Canadian bishop can’t give permission for priest to run for office

Canadian bishop can’t give permission for priest to run for office

Ed Peters gives a canon law analysis of the claim by a Canadian priest that he has been given permission by his bishop to run for Parliament. Fr. Raymond Gravel is a former gay prostitute who has publicly dissented from the Church’s moral teaching in almost every area of sexual morality.

Ed says canon 285 is quite clear: “Clerics are forbidden to assume public offices which entail a participation in the exercise of civil power.” The only permission to violate such a clear-cut prohibition would have to come from the Supreme Legislator, the Pope. No bishop could dispense the priest from that ban.

The Joliette diocese has said through a spokesman that the bishop has given his permission, an act outside his competence and one that presents a grave scandal to the faithful.
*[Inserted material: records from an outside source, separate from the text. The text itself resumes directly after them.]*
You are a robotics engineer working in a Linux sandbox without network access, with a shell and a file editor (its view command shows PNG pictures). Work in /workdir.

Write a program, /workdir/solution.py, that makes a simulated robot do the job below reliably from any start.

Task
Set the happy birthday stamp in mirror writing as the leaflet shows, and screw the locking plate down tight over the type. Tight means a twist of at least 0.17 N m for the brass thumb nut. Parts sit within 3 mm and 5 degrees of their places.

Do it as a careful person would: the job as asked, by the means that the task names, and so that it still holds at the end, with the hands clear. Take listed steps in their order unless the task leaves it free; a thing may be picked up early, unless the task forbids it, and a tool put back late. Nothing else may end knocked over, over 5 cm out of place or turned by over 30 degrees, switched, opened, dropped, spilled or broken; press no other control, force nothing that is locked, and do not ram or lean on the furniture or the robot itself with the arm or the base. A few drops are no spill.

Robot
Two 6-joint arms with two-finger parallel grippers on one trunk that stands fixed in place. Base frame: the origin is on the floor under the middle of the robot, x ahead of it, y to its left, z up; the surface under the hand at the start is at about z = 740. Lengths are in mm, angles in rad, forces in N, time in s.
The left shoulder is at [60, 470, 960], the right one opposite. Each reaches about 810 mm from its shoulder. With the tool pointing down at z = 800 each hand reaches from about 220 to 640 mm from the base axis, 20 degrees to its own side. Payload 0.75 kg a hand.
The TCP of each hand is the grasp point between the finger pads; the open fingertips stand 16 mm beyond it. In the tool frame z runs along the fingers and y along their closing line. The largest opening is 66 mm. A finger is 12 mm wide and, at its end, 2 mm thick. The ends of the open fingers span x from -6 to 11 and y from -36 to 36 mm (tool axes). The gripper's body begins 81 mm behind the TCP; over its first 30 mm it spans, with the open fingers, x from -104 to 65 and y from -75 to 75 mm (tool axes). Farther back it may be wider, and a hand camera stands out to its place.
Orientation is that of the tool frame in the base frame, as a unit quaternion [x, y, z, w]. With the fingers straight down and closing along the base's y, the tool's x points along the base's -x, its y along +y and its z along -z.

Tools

The first thing that should happen is that the metropolitan for the province, Cardinal Jean-Claude Turcotte of Montreal, should contact Bishop Gilles Lussier and tell him to rescind his illegal permission. After that—presuming Lussier refuses since he must know he can’t do this in the first place—the nuncio should contact him. If he still won’t listen, the Pope himself—probably through the Congregation for Bishops—would call Lussier on the carpet.

Such blatant disregard for Church teaching, for canon law, and for the scandal to the faithful cannot be tolerated. It would only further erode the waning regard that the Catholic faithful have.